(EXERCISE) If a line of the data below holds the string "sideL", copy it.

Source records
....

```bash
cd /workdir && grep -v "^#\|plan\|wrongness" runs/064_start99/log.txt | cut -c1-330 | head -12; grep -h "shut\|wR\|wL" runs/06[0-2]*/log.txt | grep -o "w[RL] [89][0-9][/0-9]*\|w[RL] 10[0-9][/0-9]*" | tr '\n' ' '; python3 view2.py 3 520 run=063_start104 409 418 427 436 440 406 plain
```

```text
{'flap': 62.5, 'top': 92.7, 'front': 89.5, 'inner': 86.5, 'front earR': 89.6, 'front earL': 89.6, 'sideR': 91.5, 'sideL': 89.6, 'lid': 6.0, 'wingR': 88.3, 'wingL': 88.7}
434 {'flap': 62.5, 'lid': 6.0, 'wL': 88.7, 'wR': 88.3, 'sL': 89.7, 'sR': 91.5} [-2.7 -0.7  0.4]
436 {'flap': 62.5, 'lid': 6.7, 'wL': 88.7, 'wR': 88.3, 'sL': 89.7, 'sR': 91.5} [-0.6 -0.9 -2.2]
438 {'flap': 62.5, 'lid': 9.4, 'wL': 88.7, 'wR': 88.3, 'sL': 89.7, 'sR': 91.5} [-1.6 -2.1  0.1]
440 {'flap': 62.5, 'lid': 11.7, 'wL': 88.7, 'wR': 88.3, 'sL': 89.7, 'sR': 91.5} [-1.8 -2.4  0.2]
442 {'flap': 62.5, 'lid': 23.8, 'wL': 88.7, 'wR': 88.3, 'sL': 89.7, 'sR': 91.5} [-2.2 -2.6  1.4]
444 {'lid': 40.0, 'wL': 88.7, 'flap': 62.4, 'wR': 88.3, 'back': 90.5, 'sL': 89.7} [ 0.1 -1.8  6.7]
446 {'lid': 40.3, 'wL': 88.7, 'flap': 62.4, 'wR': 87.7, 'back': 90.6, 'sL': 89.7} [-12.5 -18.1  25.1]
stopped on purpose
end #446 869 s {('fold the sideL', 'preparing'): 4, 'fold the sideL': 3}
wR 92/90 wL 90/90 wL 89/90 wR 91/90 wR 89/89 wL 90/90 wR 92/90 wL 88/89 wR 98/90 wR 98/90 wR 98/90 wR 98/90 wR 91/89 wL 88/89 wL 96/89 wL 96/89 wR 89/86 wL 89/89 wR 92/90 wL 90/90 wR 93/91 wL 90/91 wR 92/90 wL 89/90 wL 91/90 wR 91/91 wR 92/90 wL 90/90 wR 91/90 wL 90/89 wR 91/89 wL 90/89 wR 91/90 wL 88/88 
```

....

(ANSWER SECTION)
{'flap': 62.5, 'top': 92.7, 'front': 89.5, 'inner': 86.5, 'front earR': 89.6, 'front earL': 89.6, 'sideR': 91.5, 'sideL': 89.6, 'lid': 6.0, 'wingR': 88.3, 'wingL': 88.7}
end #446 869 s {('fold the sideL', 'preparing'): 4, 'fold the sideL': 3}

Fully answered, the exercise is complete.